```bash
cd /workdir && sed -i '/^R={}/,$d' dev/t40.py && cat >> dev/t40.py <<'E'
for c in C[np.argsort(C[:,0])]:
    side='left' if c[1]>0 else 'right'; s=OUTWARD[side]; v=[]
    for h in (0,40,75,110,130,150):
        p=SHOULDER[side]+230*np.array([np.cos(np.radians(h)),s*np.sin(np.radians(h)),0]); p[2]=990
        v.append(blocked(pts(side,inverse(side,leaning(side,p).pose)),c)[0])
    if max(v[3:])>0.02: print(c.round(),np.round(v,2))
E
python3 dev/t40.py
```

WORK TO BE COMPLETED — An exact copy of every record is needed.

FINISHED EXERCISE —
```bash
cd /workdir && sed -i '/^R={}/,$d' dev/t40.py && cat >> dev/t40.py <<'E'
for c in C[np.argsort(C[:,0])]:
    side='left' if c[1]>0 else 'right'; s=OUTWARD[side]; v=[]
    for h in (0,40,75,110,130,150):
        p=SHOULDER[side]+230*np.array([np.cos(np.radians(h)),s*np.sin(np.radians(h)),0]); p[2]=990
        v.append(blocked(pts(side,inverse(side,leaning(side,p).pose)),c)[0])
    if max(v[3:])>0.02: print(c.round(),np.round(v,2))
E
python3 dev/t40.py
```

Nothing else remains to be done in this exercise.